The FSV Marion Dufresne and the Deep Water New Zealand Expedition are two recent examples of prominent research vessels in New Zealand waters. Although these vessels are primarily on oceanographic missions, many declare an interest in collecting biological samples. In normal circumstances, New Zealand is required by UNCLOS to consent to these types of projects if the research is being carried out for peaceful purposes and in order to increase scientific knowledge of the marine environment for the benefit of all humankind. In any case, as this work is usually done in close collaboration with New Zealand scientists, granting consent can be in New Zealand's interests. Collaboration also enables biological samples to be collected and stored by local researchers, adding to ex situ collections and information about biological resources in New Zealand's territory.
4.2.4 Land Information New Zealand
Land Information New Zealand administers substantial areas of land (including riverbeds) throughout New Zealand under various Acts, including the Land Act 1948, the Crown Pastoral Land Act 1998 and the Crown Forests Assets Act 1990. At present, Land Information New Zealand has no specific system for processing bioprospecting applications over land that it administers.
4.3 Local government access providers
Local government is both a regulator and an administrator of natural and physical resources. As a regulator, local government administers the Resource Management Act 1991 (RMA). The RMA promotes the sustainable use of natural and physical resources (which are defined to include all forms of plants and animals). Local government implements the RMA through regional policy statements, and regional and district plans. The RMA covers most potential environmental effects of any bioprospecting activity through controls in regional and district plans. Under the Historic Places Act 1993 (HPA) and section 6 of the RMA, local government together with the Historic Places Trust, manages and protects areas of historical and cultural significance, for example, archaeological and wähi tapu sites.23
Local government controls the use of land (including activities such as excavation and disturbance of land for purpose of access, disturbance of habitats of plants or animals), the use of water, discharge of contaminants and the use of the coastal marine area (including disturbance of the foreshore and seabed). In sensitive areas, where significant vegetation or habitats could be affected, there may be restrictions on the removal of plants and animals, and there may also be controls on access tracks or disturbance of the area. Resource consents may be required for larger-scale activities associated with bioprospecting, and an assessment of the environmental effects (including cultural effects such as the association of Mäori with täonga and the exercise of kaitiakitanga) of the activities to be undertaken would be required as part of the consent process.

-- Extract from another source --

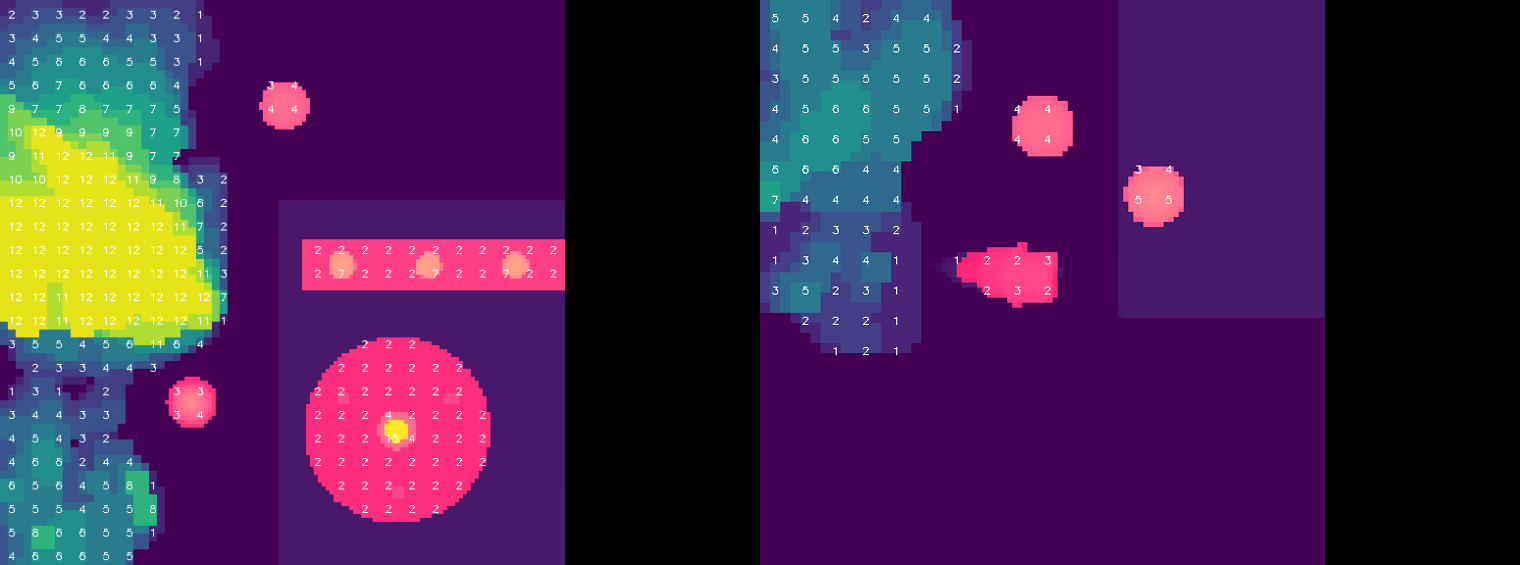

As an administrator of land, local government owns and/or manages areas, on their own behalf and on behalf of the Crown. For example, local government is responsible for large areas of reserves. Under the Reserves Act 1977, certain categories of reserves (such as local purposes reserves and historic reserves) are managed by local government, while ownership stays with the Crown.
4.4 Private access providers
In addition to any environmental controls under the RMA, where land is in private ownership, a bioprospector needs permission to access the land for the purpose of taking samples. In other words, it is up to each private access provider to permit access to the biological resources found on their land.